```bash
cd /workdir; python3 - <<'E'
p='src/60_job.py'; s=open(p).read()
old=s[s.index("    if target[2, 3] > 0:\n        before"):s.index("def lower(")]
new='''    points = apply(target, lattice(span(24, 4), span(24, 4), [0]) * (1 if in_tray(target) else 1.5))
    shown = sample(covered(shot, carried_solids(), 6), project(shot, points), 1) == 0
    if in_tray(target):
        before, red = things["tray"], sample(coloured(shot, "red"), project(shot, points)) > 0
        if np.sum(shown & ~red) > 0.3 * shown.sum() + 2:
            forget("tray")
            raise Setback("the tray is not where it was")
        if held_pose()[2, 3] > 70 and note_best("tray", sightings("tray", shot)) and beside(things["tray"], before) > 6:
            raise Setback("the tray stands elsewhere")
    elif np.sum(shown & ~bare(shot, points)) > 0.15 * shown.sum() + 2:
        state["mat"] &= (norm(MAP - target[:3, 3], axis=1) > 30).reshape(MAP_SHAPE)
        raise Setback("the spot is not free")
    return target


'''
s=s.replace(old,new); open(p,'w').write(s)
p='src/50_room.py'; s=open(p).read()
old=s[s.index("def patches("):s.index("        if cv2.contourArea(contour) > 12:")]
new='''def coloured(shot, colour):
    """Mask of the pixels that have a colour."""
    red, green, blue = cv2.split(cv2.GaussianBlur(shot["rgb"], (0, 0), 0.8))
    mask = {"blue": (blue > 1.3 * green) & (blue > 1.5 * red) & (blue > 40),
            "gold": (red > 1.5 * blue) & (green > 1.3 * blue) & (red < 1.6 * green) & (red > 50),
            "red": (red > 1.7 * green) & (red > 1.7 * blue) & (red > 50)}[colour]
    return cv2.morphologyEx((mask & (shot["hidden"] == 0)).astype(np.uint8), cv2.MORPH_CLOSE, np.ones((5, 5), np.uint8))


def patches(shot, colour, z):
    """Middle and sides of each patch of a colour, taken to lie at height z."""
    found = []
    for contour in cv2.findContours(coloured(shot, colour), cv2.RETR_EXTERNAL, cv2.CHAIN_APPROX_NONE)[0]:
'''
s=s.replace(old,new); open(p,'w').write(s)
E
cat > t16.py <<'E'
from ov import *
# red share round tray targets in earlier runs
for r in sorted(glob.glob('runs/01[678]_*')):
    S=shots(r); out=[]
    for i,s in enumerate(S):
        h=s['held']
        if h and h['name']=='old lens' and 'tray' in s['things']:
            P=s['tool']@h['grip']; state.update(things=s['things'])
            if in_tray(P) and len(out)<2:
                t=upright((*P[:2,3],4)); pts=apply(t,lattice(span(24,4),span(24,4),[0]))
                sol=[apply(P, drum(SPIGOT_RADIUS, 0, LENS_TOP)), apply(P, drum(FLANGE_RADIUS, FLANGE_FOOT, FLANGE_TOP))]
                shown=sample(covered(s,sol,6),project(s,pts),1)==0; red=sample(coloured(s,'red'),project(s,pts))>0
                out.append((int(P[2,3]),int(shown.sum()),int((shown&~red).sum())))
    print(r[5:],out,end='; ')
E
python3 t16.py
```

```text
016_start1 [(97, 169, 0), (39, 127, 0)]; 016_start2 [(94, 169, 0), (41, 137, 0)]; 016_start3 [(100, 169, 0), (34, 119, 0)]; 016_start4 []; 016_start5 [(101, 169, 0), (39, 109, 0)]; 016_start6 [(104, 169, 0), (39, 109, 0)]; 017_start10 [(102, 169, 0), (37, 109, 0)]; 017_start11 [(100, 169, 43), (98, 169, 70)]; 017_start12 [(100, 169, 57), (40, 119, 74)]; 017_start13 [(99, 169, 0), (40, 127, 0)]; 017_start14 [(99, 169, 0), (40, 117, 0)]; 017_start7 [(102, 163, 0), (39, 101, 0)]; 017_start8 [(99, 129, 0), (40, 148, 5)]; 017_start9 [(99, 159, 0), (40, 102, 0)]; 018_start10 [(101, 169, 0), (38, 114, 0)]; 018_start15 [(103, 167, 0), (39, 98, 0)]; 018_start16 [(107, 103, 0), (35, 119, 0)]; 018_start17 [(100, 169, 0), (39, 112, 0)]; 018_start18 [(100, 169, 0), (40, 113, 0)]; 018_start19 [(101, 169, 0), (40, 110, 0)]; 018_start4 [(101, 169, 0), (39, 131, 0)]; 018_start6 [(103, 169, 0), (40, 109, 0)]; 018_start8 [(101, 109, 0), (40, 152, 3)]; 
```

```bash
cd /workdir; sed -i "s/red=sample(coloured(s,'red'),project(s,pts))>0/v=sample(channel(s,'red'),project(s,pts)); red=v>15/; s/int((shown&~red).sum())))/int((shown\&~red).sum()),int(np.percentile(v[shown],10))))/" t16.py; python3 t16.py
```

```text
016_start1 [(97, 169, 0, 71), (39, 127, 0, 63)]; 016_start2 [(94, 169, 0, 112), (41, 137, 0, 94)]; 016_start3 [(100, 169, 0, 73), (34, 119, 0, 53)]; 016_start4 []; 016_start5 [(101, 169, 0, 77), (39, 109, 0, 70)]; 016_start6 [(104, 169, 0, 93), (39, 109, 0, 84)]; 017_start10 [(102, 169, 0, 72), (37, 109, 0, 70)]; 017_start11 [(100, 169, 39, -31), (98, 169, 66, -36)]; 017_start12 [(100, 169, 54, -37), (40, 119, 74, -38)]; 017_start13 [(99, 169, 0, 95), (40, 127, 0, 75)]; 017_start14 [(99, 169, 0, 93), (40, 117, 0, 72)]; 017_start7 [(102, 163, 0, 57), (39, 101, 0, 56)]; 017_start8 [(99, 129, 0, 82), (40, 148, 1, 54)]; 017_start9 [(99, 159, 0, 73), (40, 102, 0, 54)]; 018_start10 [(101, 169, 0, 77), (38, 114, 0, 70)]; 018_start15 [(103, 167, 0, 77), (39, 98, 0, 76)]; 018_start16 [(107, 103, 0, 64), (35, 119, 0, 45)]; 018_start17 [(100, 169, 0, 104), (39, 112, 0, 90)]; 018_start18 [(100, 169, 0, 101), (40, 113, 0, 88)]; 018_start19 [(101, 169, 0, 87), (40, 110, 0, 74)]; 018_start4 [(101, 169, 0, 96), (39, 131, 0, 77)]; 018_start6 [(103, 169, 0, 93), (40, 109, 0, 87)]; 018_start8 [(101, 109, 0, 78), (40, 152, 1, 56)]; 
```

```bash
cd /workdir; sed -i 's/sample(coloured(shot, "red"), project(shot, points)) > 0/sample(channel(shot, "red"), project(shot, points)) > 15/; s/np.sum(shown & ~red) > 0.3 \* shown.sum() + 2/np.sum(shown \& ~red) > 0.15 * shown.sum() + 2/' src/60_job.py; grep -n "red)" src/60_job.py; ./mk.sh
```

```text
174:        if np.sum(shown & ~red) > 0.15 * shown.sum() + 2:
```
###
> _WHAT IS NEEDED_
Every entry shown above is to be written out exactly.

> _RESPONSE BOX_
```bash
cd /workdir; python3 - <<'E'
p='src/60_job.py'; s=open(p).read()
old=s[s.index("    if target[2, 3] > 0:\n        before"):s.index("def lower(")]
new='''    points = apply(target, lattice(span(24, 4), span(24, 4), [0]) * (1 if in_tray(target) else 1.5))
    shown = sample(covered(shot, carried_solids(), 6), project(shot, points), 1) == 0
    if in_tray(target):
        before, red = things["tray"], sample(coloured(shot, "red"), project(shot, points)) > 0
        if np.sum(shown & ~red) > 0.3 * shown.sum() + 2:
            forget("tray")
            raise Setback("the tray is not where it was")
        if held_pose()[2, 3] > 70 and note_best("tray", sightings("tray", shot)) and beside(things["tray"], before) > 6:
            raise Setback("the tray stands elsewhere")
    elif np.sum(shown & ~bare(shot, points)) > 0.15 * shown.sum() + 2:
        state["mat"] &= (norm(MAP - target[:3, 3], axis=1) > 30).reshape(MAP_SHAPE)
        raise Setback("the spot is not free")
    return target


'''
s=s.replace(old,new); open(p,'w').write(s)
p='src/50_room.py'; s=open(p).read()
old=s[s.index("def patches("):s.index("        if cv2.contourArea(contour) > 12:")]
new='''def coloured(shot, colour):
    """Mask of the pixels that have a colour."""
    red, green, blue = cv2.split(cv2.GaussianBlur(shot["rgb"], (0, 0), 0.8))
    mask = {"blue": (blue > 1.3 * green) & (blue > 1.5 * red) & (blue > 40),
            "gold": (red > 1.5 * blue) & (green > 1.3 * blue) & (red < 1.6 * green) & (red > 50),
            "red": (red > 1.7 * green) & (red > 1.7 * blue) & (red > 50)}[colour]
    return cv2.morphologyEx((mask & (shot["hidden"] == 0)).astype(np.uint8), cv2.MORPH_CLOSE, np.ones((5, 5), np.uint8))


def patches(shot, colour, z):
    """Middle and sides of each patch of a colour, taken to lie at height z."""
    found = []
    for contour in cv2.findContours(coloured(shot, colour), cv2.RETR_EXTERNAL, cv2.CHAIN_APPROX_NONE)[0]:
'''
s=s.replace(old,new); open(p,'w').write(s)
E
cat > t16.py <<'E'
from ov import *
# red share round tray targets in earlier runs
for r in sorted(glob.glob('runs/01[678]_*')):
    S=shots(r); out=[]
    for i,s in enumerate(S):
        h=s['held']
        if h and h['name']=='old lens' and 'tray' in s['things']:
            P=s['tool']@h['grip']; state.update(things=s['things'])
            if in_tray(P) and len(out)<2:
                t=upright((*P[:2,3],4)); pts=apply(t,lattice(span(24,4),span(24,4),[0]))
                sol=[apply(P, drum(SPIGOT_RADIUS, 0, LENS_TOP)), apply(P, drum(FLANGE_RADIUS, FLANGE_FOOT, FLANGE_TOP))]
                shown=sample(covered(s,sol,6),project(s,pts),1)==0; red=sample(coloured(s,'red'),project(s,pts))>0
                out.append((int(P[2,3]),int(shown.sum()),int((shown&~red).sum())))
    print(r[5:],out,end='; ')
E
python3 t16.py
```

```text
016_start1 [(97, 169, 0), (39, 127, 0)]; 016_start2 [(94, 169, 0), (41, 137, 0)]; 016_start3 [(100, 169, 0), (34, 119, 0)]; 016_start4 []; 016_start5 [(101, 169, 0), (39, 109, 0)]; 016_start6 [(104, 169, 0), (39, 109, 0)]; 017_start10 [(102, 169, 0), (37, 109, 0)]; 017_start11 [(100, 169, 43), (98, 169, 70)]; 017_start12 [(100, 169, 57), (40, 119, 74)]; 017_start13 [(99, 169, 0), (40, 127, 0)]; 017_start14 [(99, 169, 0), (40, 117, 0)]; 017_start7 [(102, 163, 0), (39, 101, 0)]; 017_start8 [(99, 129, 0), (40, 148, 5)]; 017_start9 [(99, 159, 0), (40, 102, 0)]; 018_start10 [(101, 169, 0), (38, 114, 0)]; 018_start15 [(103, 167, 0), (39, 98, 0)]; 018_start16 [(107, 103, 0), (35, 119, 0)]; 018_start17 [(100, 169, 0), (39, 112, 0)]; 018_start18 [(100, 169, 0), (40, 113, 0)]; 018_start19 [(101, 169, 0), (40, 110, 0)]; 018_start4 [(101, 169, 0), (39, 131, 0)]; 018_start6 [(103, 169, 0), (40, 109, 0)]; 018_start8 [(101, 109, 0), (40, 152, 3)]; 
```

```bash
cd /workdir; sed -i "s/red=sample(coloured(s,'red'),project(s,pts))>0/v=sample(channel(s,'red'),project(s,pts)); red=v>15/; s/int((shown&~red).sum())))/int((shown\&~red).sum()),int(np.percentile(v[shown],10))))/" t16.py; python3 t16.py
```

```text
016_start1 [(97, 169, 0, 71), (39, 127, 0, 63)]; 016_start2 [(94, 169, 0, 112), (41, 137, 0, 94)]; 016_start3 [(100, 169, 0, 73), (34, 119, 0, 53)]; 016_start4 []; 016_start5 [(101, 169, 0, 77), (39, 109, 0, 70)]; 016_start6 [(104, 169, 0, 93), (39, 109, 0, 84)]; 017_start10 [(102, 169, 0, 72), (37, 109, 0, 70)]; 017_start11 [(100, 169, 39, -31), (98, 169, 66, -36)]; 017_start12 [(100, 169, 54, -37), (40, 119, 74, -38)]; 017_start13 [(99, 169, 0, 95), (40, 127, 0, 75)]; 017_start14 [(99, 169, 0, 93), (40, 117, 0, 72)]; 017_start7 [(102, 163, 0, 57), (39, 101, 0, 56)]; 017_start8 [(99, 129, 0, 82), (40, 148, 1, 54)]; 017_start9 [(99, 159, 0, 73), (40, 102, 0, 54)]; 018_start10 [(101, 169, 0, 77), (38, 114, 0, 70)]; 018_start15 [(103, 167, 0, 77), (39, 98, 0, 76)]; 018_start16 [(107, 103, 0, 64), (35, 119, 0, 45)]; 018_start17 [(100, 169, 0, 104), (39, 112, 0, 90)]; 018_start18 [(100, 169, 0, 101), (40, 113, 0, 88)]; 018_start19 [(101, 169, 0, 87), (40, 110, 0, 74)]; 018_start4 [(101, 169, 0, 96), (39, 131, 0, 77)]; 018_start6 [(103, 169, 0, 93), (40, 109, 0, 87)]; 018_start8 [(101, 109, 0, 78), (40, 152, 1, 56)]; 
```

```bash
cd /workdir; sed -i 's/sample(coloured(shot, "red"), project(shot, points)) > 0/sample(channel(shot, "red"), project(shot, points)) > 15/; s/np.sum(shown & ~red) > 0.3 \* shown.sum() + 2/np.sum(shown \& ~red) > 0.15 * shown.sum() + 2/' src/60_job.py; grep -n "red)" src/60_job.py; ./mk.sh
```

```text
174:        if np.sum(shown & ~red) > 0.15 * shown.sum() + 2:
```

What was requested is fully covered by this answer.